Share your dilemmas and get honest opinions from other Mumsnetters.

Could you be in a relationship with someone who won’t initiate conversation?

53 replies

ParsleyKitten · 07/10/2024 13:28

So I do the majority of the taking, conversation making - often get one word answers. When I’ve tried to explain that I would like to feel he wants to talk to me and could show this by starting conversations he responds and says ‘you know where I am if you want to speak to me’

It’s wearing me down. I feel like my head is on a brick wall trying to explain how that does not show someone wanting to talk/spend time together.

OP posts:
Bangwam1 · 10/10/2024 19:48

He threw something because you was moaning? Ah, hell no. If you stay with him, you’ll be the target of his anger in violence, and I’m not exaggerating.

Men like this are no good, I know, I’m with one. I’d give anything to be in your position again and have this advice.

If you stay it will be mind games constantly, you begging for normal emotion and love. You will be blamed for everything (even his actions), perhaps even with violence.

These men are children, they cannot handle any kind of introspection or accountability.

Bangwam1 · 10/10/2024 19:54

OzzyTheBullSnortedAtMe · 07/10/2024 14:33

My husband is like this.
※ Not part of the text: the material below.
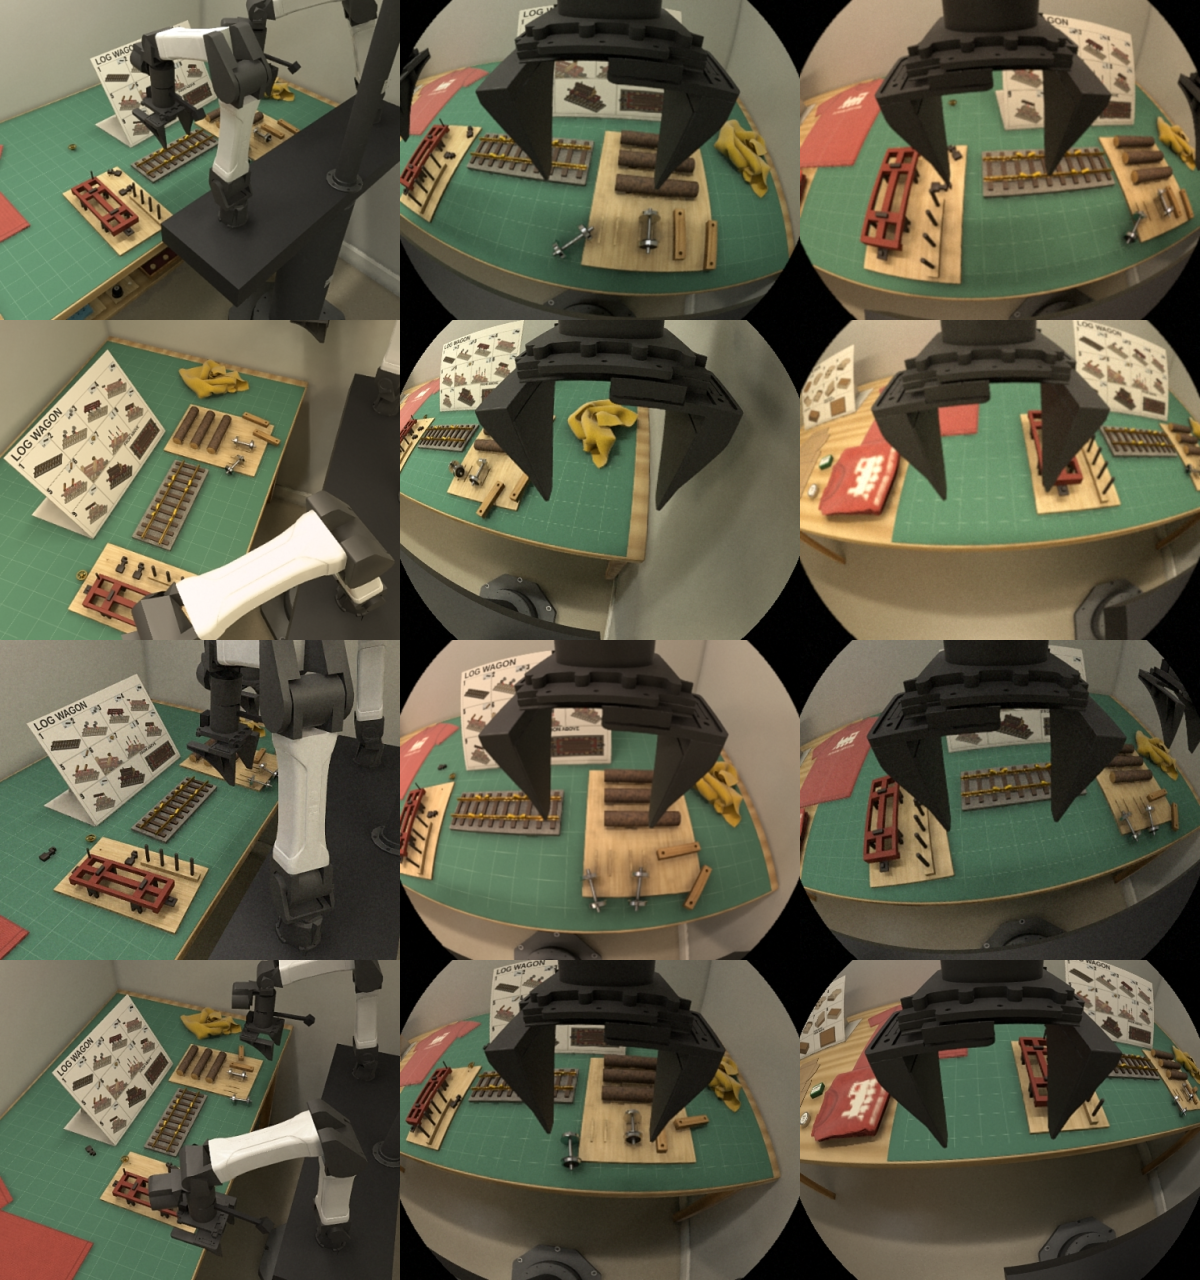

Been married for 26 years and I don't know if I want to live the rest of my life like this. We never have a proper conversation and it's always me having to initiate it and keep it going.

You deserve love. There is no love without communication and acknowledgement. I have recently learnt that not making eye contact or being dismissive can actually be an abuse tactic. Done, precisely to make you feel unimportant.

You know you don’t want to live like this anymore.